Mine is similar to Monkey man's story. Mine started with my father having open heart surgery a 5 way bypass. I spent a week there with him at the hospital and when it was time to bring him home I did, and at that time he was walking fine , so when I pulled up in front of his house it was 9:00 pm and we were tired and he asked "if I wanted to come in and explain what the doctor said" to my mother who was sitting in her chair by the front window. I looked at the house and my mother who was sitting near the front window and said no Dad..... I will go home and be back first thing in the morning well that was 9:00 pm and at 11:00 pm there was a pounding on my door and a screaming going on, I got up and it was my mother in law telling me my parents house was on fire.... When I got there i found my dad sitting in th back of the ambulance, I looked around really fast and couldn't spot my mother anywhere, the guys on the fire dept caught me and told me she didn't make it......My dad lost everything ......... except his life..... I to this day I still regret not going in and spending that last few minutes of our lives together. I miss her so. RIP Mom
There are some regrets we live with that can never be erased and I can see why that is yours. I'm sorry you lost your mom so tragically QS,
I have similar regrets. I still hate sleep to this day. Everything bad that is going to happen is going to wait till im sleeping.
I suppose another, also with no remedy, was when my best friend, Ted, died. I knew the basics of CPR but had never thought to ask Drs or anyone who would know how his conditions would alter the way you would preform CPR on him. He had COPD so wasnt sure if would have to give lighter breaths to avoid tearing the lungs, he had ostioperosis (sp?) so was concerned if normal compressions would drive ribs into the heart and lungs after breaking them, and he was obese so conversly wasnt sure if might have to use more force. Since we were in the ER parkinglot when he colapsed and stoped breathing and flatlined and I was uncertain about these things I decided to wait for the pros as a messenger had already gone to let them know we needed help and I also had called 911 and we were within less than 100 yards of the ER doors and under the life flight pad.
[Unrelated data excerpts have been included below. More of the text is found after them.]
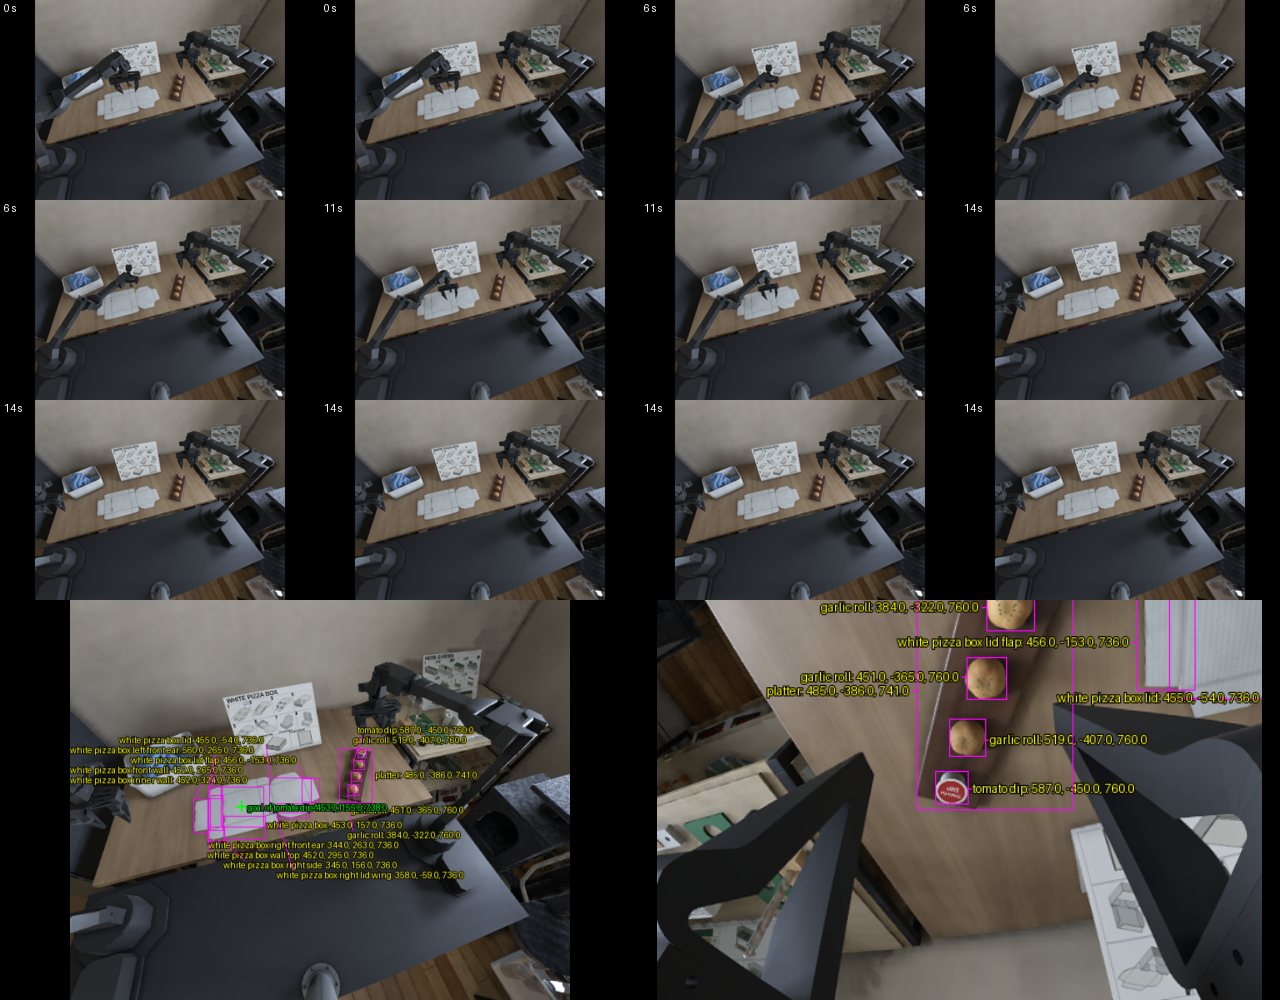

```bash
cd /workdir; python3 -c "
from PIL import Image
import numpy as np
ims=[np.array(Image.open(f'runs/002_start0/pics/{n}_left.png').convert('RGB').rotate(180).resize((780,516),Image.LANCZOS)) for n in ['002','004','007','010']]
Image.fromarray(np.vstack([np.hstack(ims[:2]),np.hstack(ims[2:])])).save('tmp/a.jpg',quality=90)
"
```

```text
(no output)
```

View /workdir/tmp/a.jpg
It took them over 30 minutes to respond (given the situation I didnt trust my perception of time untill witnesses confirmed it for me later) and they managed after an hour or so of working on him to get his heart beating again on its own but he never regained consiousness and died officialy that night.
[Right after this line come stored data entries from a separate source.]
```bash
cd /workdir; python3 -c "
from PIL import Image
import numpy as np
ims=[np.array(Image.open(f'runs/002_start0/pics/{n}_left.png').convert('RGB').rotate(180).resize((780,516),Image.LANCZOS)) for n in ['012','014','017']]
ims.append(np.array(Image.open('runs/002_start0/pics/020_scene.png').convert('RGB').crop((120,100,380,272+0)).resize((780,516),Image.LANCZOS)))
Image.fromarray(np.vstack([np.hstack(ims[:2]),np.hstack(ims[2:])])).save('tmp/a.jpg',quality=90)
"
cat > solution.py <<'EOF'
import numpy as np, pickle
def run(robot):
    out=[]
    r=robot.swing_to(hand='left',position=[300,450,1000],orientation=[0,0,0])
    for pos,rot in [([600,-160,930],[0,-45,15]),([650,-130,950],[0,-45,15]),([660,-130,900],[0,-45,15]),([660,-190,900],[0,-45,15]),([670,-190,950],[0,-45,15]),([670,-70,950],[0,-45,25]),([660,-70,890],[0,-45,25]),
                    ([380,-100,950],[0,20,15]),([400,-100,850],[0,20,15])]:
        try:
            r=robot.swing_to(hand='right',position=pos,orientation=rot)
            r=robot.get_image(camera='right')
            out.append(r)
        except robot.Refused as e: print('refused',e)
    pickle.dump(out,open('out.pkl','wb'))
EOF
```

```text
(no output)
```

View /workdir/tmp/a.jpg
The worst decision that I ever made was not a conscious one, but rather falling into a pattern of anger and lethargy that let events happen rather than shaping them. For many years, I carried a big chip on my shoulder that made me believe that the end would always justify the means. I developed a true belief in situational ethics and played the cards I was delt with vicious ferocity. I was pursued by ghosts. I have corrected that by trying to become a "good" man. I spent years studying what I believe constitutes a "good" man and I have developed a set of morals and ethics that I will not allow myself to violate. I no longer react; I have learned to respond. The ghosts no longer chase me; they now advise me.
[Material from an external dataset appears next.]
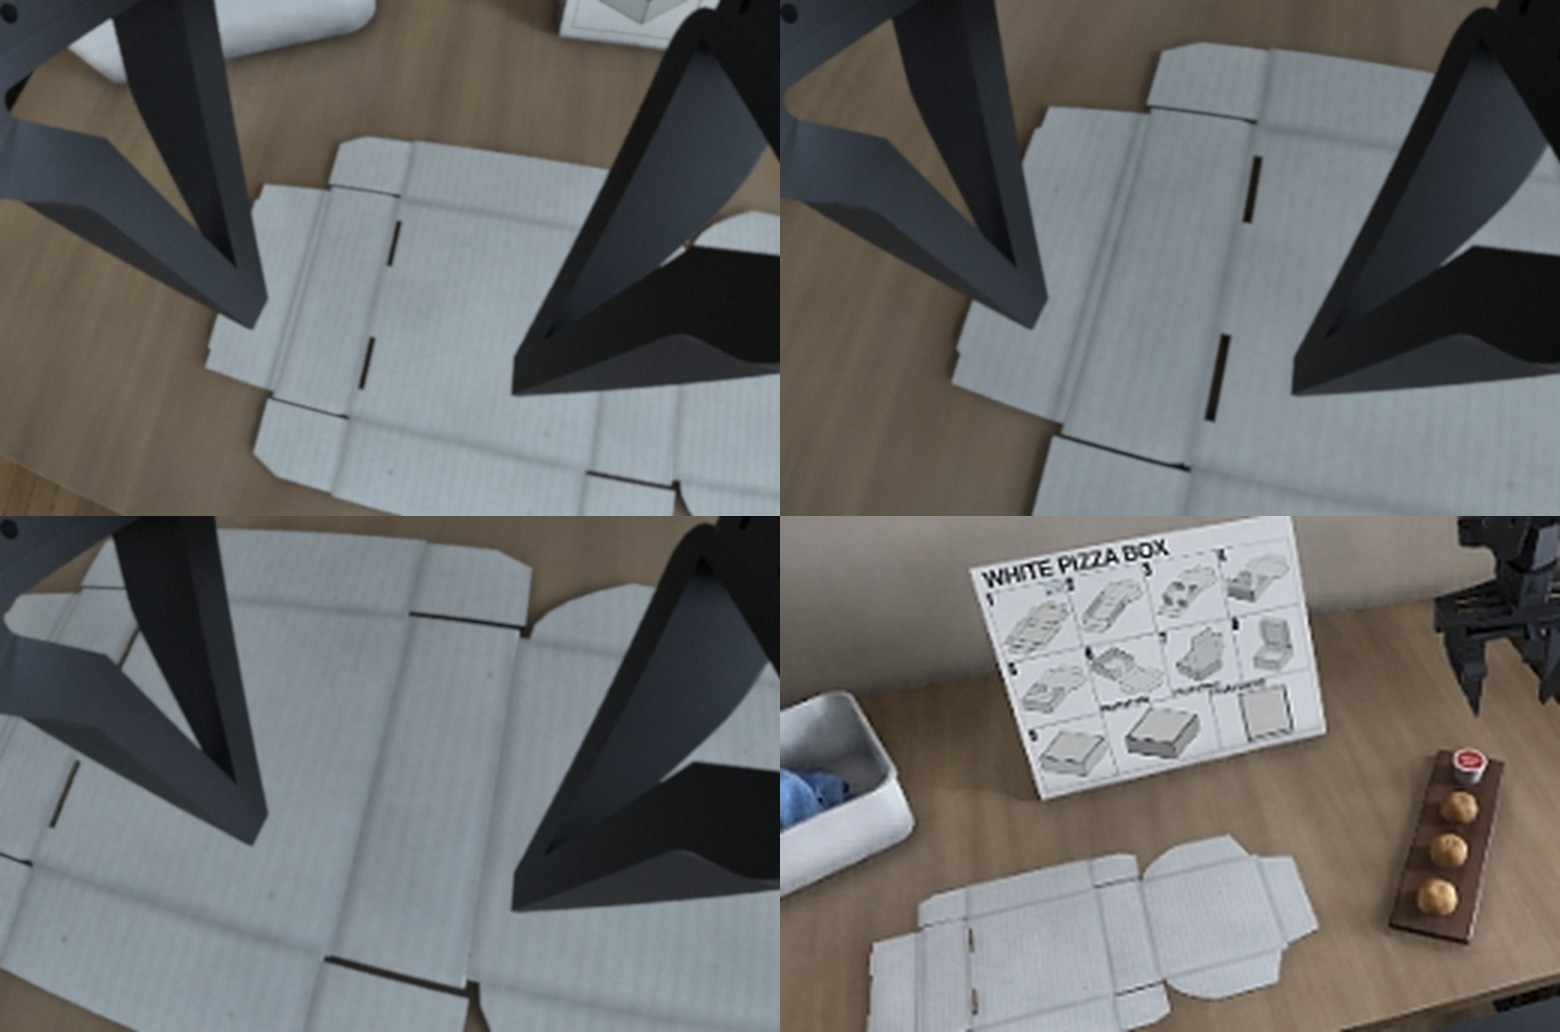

I really try not to think about it, my parents taught me that everything works out, there are reasons we make the decisions we do and shouldn't dwell on them. I've followed that thought for the better part of my almost 40 years and it seems to work out for me. I'm trying to teach my wife the same thing, she is always looking back and wondering if she made the right decision. Of course she's looking at me when she says it
Interesting term, I think a lot of people have that same mindset. It is easy to turn in $100 that you have found, but what if it was $100,000, or $1,000,000...........the choice becomes that much more difficult for many.